A semiáridez não é uma característica apenas de parte do Nordeste brasileiro, pois se estima que de modo geral, as terras secas, com diversos graus de aridez, representam cerca de 40% da área terrestre, uma porcentagem considerável para se avaliar aspectos de desenvolvimento. Vale destacar que 42% da população mundial vivem nessas áreas, acumulando experiências de vida vinculadas com as dinâmicas climáticas, próprias das regioes secas, onde além disso, produzem a nivel mundial cerca de 22% dos alimentos.
Tanto no Brasil como no mundo, a concepção de realidade que tem influenciado o imaginário técnico, econômico e social destas regiões secas, se construiu e se institucionalizou a imagem de regiões problemáticas, cheias de adversidades, desmerecendo assim, as potencialidades dessas áreas.
Segundo o pesquisador, Aldrin M.Perez-Marin, que atua na área da Agroecologia e da Desertificação, “existem poucas experiências no mundo onde se tenha estabelecido, no caso dos Semiáridos, uma relação entre Estado e sociedade, que tenham dado as pessoas autonomia, espaço de decisão e organização (vez, voz e voto) para a formulação, implementação e controle de políticas públicas”.

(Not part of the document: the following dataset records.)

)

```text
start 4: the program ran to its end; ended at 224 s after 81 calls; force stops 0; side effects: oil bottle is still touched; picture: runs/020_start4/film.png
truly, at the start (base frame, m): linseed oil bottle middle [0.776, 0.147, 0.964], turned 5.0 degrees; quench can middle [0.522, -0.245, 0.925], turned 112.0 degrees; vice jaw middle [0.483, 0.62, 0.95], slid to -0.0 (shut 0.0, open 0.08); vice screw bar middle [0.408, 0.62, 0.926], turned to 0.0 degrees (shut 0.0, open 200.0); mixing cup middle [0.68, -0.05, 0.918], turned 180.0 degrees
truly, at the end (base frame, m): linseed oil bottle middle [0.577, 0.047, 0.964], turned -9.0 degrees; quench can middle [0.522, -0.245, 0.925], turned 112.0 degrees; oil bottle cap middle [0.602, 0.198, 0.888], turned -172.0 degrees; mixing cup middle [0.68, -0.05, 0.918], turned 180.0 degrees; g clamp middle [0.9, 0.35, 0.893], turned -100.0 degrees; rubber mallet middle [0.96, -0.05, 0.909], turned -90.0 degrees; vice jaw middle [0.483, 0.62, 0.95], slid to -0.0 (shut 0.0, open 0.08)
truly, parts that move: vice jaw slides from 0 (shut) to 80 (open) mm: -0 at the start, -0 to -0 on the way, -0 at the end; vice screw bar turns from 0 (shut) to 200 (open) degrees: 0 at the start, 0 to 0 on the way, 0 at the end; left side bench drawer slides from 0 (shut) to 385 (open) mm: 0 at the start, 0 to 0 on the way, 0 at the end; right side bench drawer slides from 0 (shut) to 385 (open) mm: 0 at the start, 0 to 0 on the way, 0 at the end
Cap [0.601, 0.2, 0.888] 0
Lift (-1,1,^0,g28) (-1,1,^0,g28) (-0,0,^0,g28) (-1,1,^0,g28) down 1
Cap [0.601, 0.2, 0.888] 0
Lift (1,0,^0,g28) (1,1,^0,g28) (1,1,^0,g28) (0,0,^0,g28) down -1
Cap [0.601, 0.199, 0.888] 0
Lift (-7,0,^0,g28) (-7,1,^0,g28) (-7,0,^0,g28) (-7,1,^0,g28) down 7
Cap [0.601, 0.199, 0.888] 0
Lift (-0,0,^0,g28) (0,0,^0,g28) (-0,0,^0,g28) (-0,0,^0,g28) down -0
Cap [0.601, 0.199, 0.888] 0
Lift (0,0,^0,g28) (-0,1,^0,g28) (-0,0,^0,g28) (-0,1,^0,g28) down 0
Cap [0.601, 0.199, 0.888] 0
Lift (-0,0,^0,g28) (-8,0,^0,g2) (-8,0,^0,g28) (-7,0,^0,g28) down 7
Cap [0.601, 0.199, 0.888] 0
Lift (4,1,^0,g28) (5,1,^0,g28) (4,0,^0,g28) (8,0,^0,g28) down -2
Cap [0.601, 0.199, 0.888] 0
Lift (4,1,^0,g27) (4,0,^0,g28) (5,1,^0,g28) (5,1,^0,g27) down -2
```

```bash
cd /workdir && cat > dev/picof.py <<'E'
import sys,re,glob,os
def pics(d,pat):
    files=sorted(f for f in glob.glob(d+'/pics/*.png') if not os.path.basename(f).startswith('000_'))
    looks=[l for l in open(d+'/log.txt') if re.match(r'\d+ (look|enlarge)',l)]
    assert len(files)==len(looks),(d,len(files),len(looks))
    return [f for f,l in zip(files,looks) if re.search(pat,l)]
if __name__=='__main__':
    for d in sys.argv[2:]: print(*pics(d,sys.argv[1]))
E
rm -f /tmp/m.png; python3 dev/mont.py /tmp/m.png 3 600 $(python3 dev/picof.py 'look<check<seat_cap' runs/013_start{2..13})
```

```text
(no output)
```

No nosso país, onde essa área representa 11% do território nacional, a resposta dos governos predominantes foi a implementação de políticas de “desenvolvimento”, dirigidas quase exclusivamente ao “combate a seca” e os seus efeitos.” Mas, tais percepções de “desenvolvimento” foram questionadas pelos agricultores e suas organizações, dado a sua insustentabilidade economica , ambiental e social. Articulados na rede denominda Articulaçao do Semiárido Brasileiro (ASA Brasil), eles apresentaram – durante a 3ª Conferência das Partes da Convenção de Combate à Desertificação e Mitigação dos efeitos da Seca das Nações Unidas (UNCCD) – a Declaração do Semiárido Brasileiro (SAB) em torno do conceito de “convivência com a semiáridez”, enfatizando a conservação e o uso sustentável dos recursos naturais e hidrícos, e a quebra do monopolia de acesso a água, a terra, a comunicação, e aos meios de produção.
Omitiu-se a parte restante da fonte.